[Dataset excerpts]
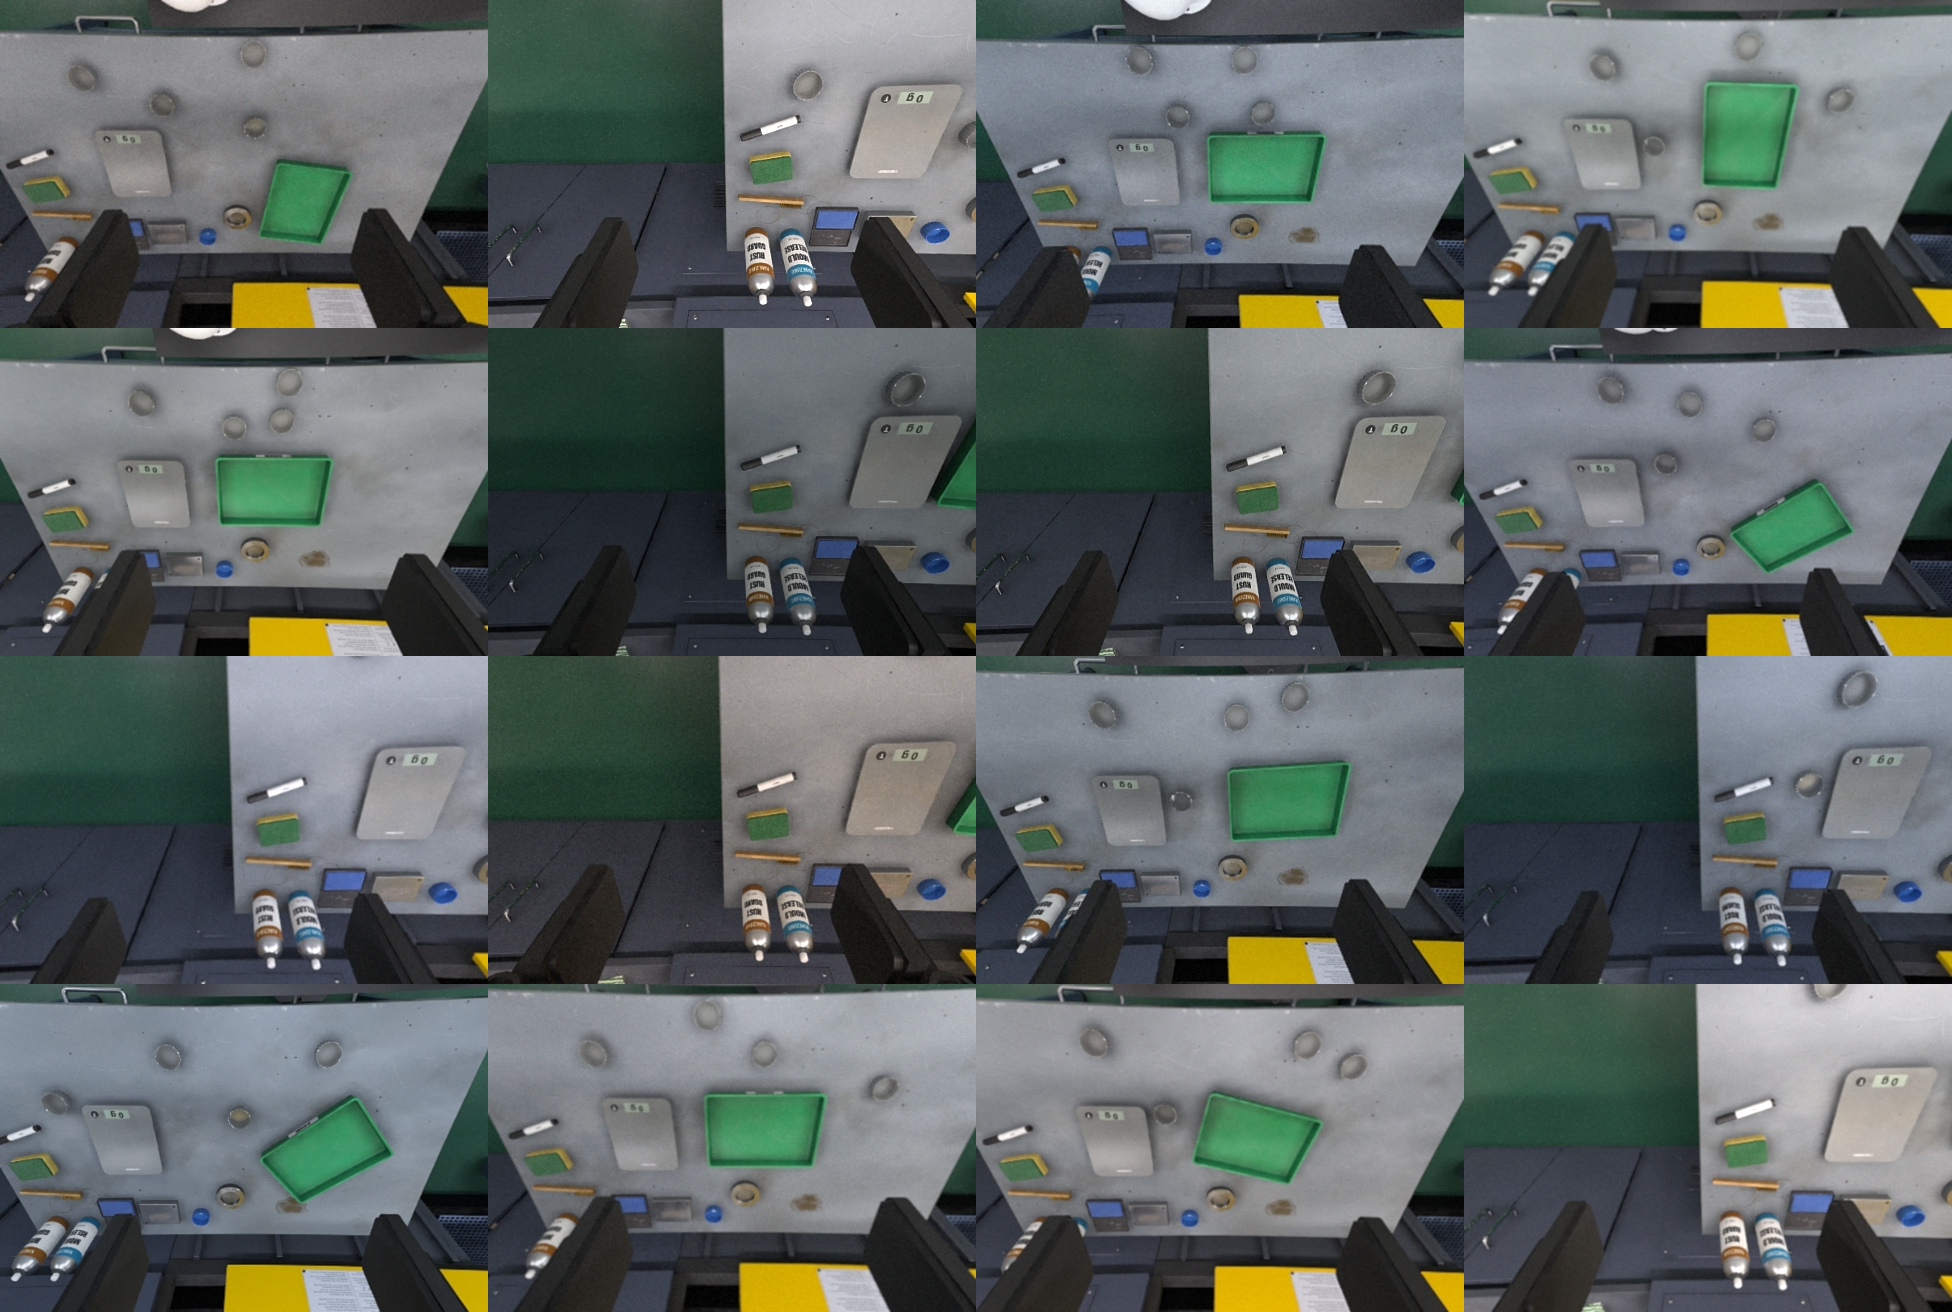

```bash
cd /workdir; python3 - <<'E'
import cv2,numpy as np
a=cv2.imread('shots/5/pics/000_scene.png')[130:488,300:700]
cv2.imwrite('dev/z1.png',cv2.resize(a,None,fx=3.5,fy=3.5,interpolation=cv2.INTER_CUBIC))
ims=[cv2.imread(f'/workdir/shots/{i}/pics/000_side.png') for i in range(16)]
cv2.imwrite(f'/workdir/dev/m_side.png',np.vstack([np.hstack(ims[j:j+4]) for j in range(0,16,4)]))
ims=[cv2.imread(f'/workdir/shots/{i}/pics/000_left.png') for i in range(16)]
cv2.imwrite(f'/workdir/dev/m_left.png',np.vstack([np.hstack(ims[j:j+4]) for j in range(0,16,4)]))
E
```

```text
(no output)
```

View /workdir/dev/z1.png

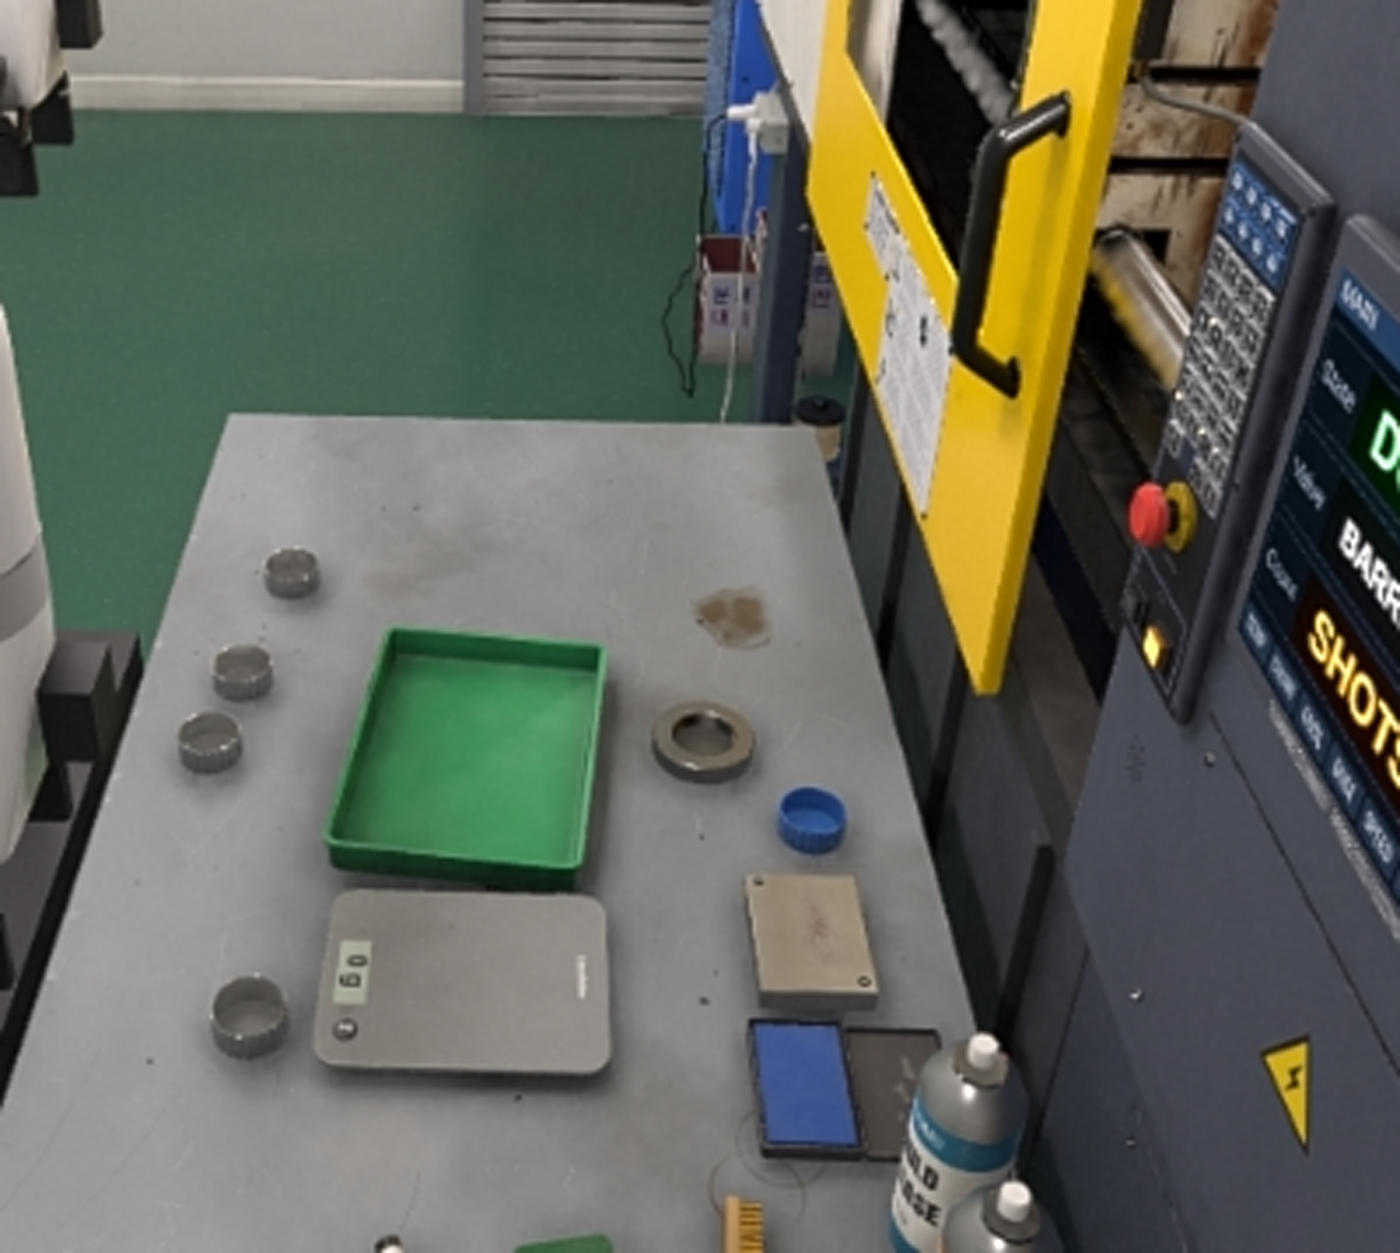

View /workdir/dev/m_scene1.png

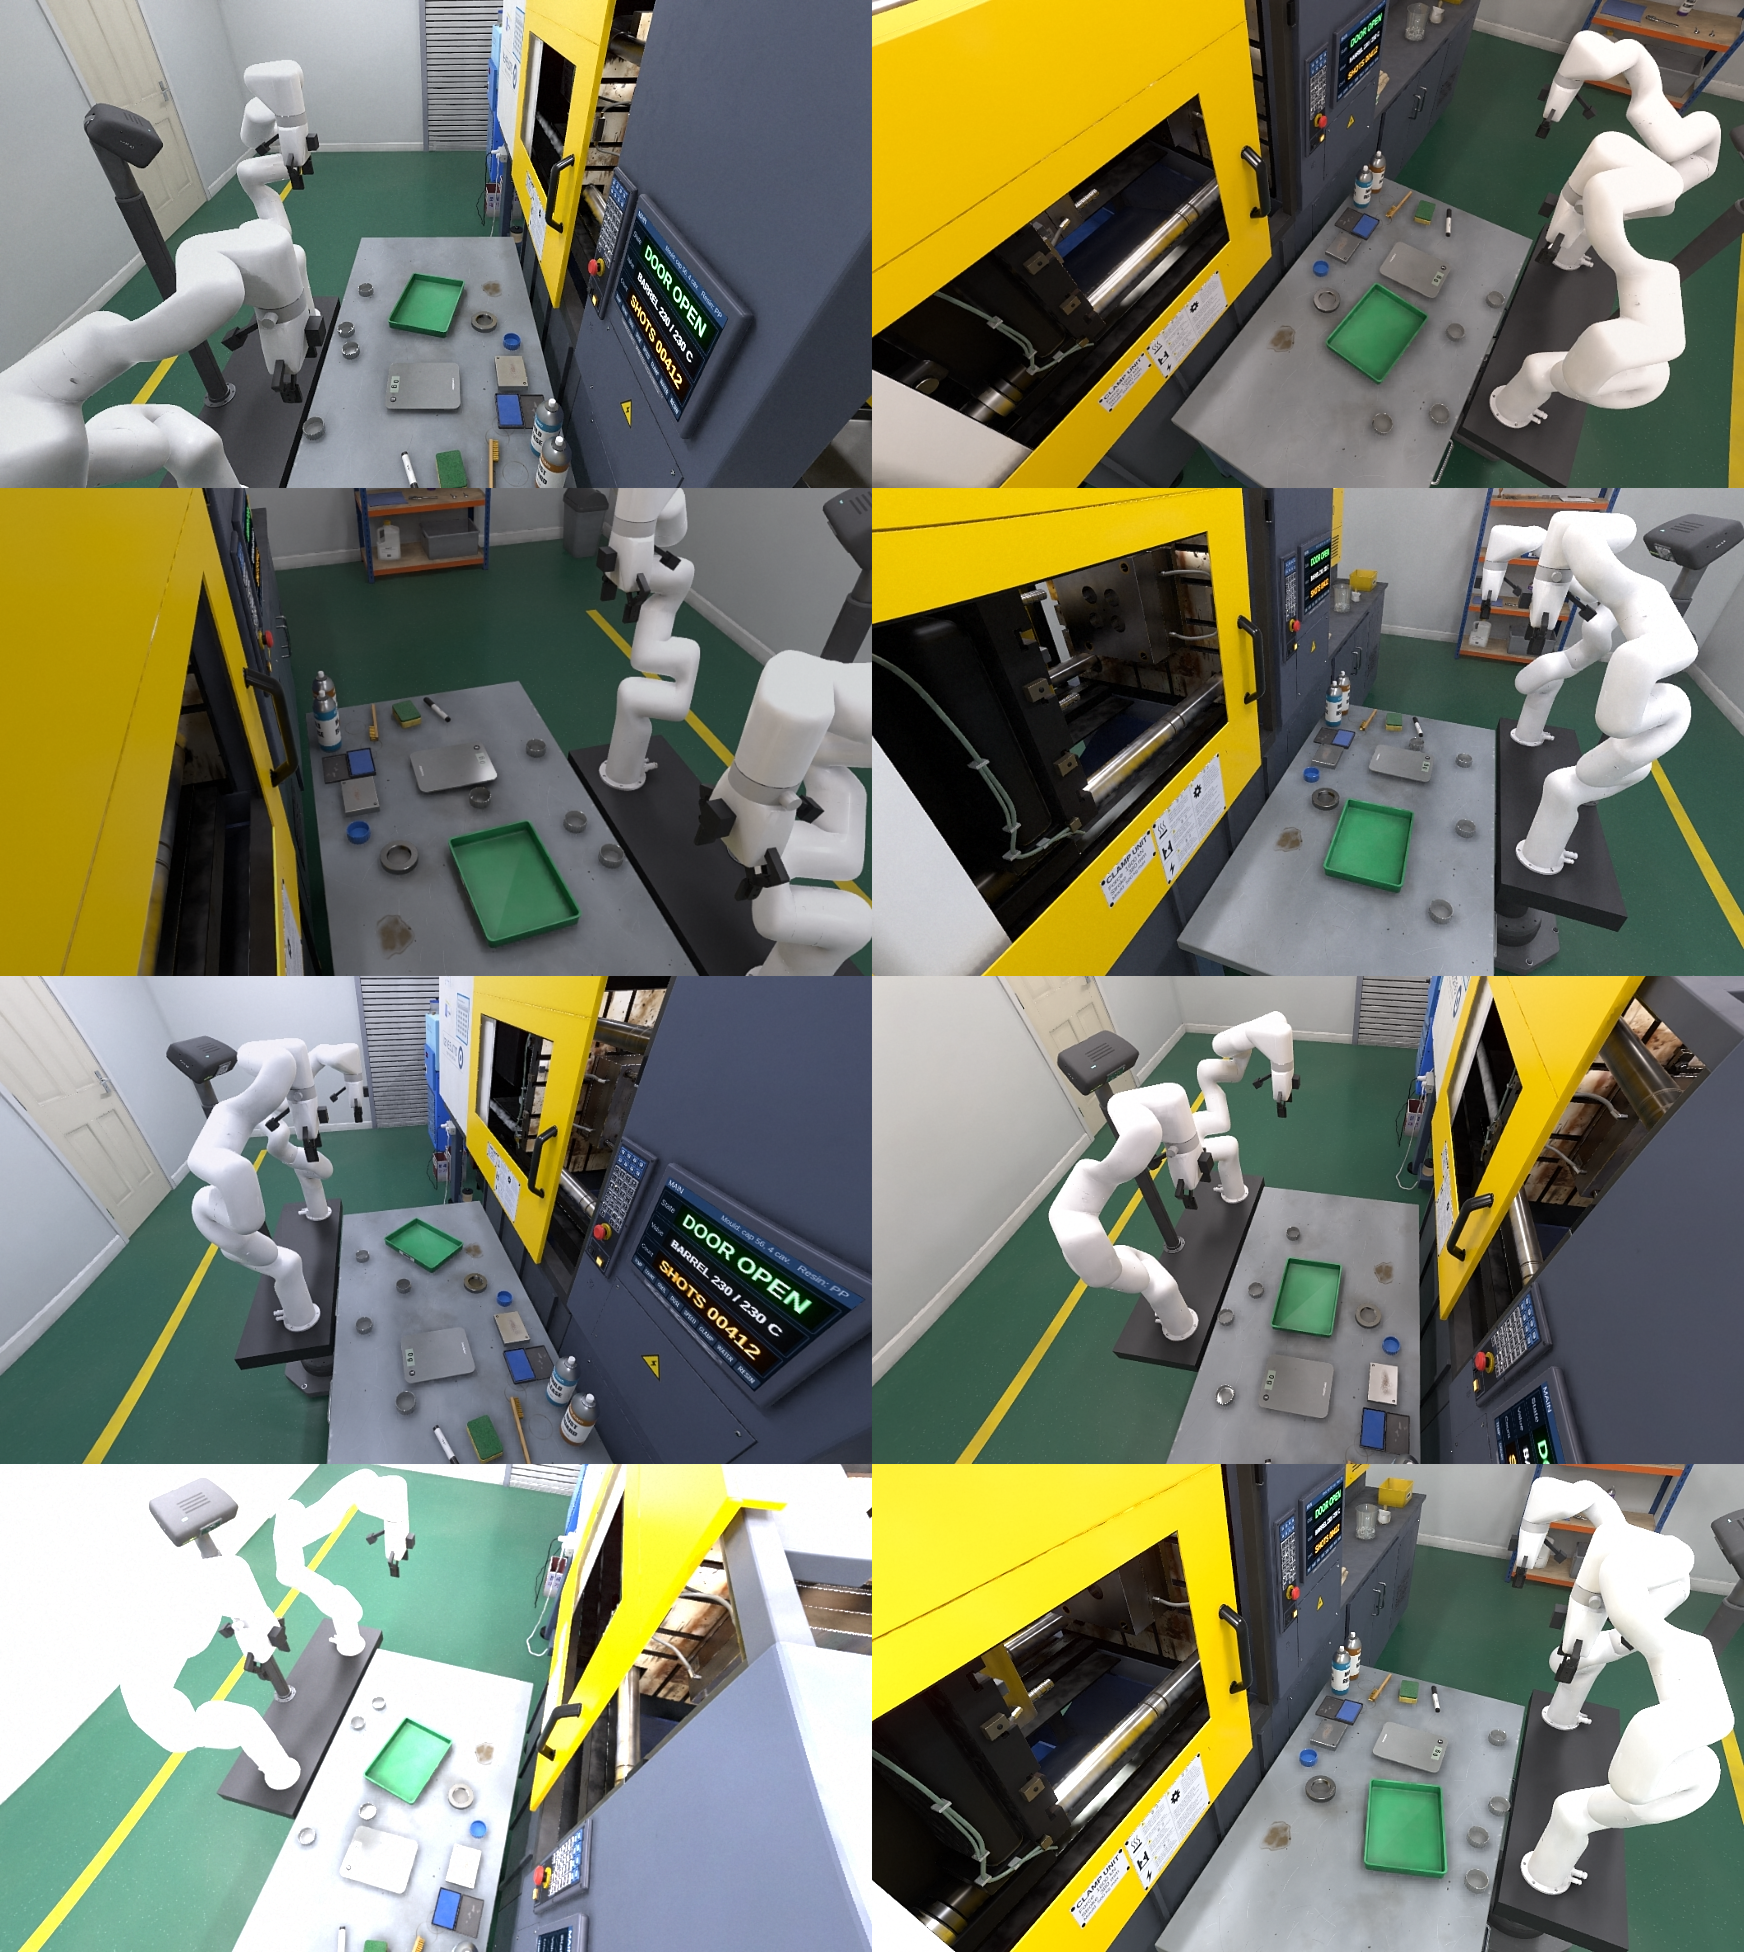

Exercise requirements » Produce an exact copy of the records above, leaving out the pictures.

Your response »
```bash
cd /workdir; python3 - <<'E'
import cv2,numpy as np
a=cv2.imread('shots/5/pics/000_scene.png')[130:488,300:700]
cv2.imwrite('dev/z1.png',cv2.resize(a,None,fx=3.5,fy=3.5,interpolation=cv2.INTER_CUBIC))
ims=[cv2.imread(f'/workdir/shots/{i}/pics/000_side.png') for i in range(16)]
cv2.imwrite(f'/workdir/dev/m_side.png',np.vstack([np.hstack(ims[j:j+4]) for j in range(0,16,4)]))
ims=[cv2.imread(f'/workdir/shots/{i}/pics/000_left.png') for i in range(16)]
cv2.imwrite(f'/workdir/dev/m_left.png',np.vstack([np.hstack(ims[j:j+4]) for j in range(0,16,4)]))
E
```

```text
(no output)
```

View /workdir/dev/z1.png


View /workdir/dev/m_scene1.png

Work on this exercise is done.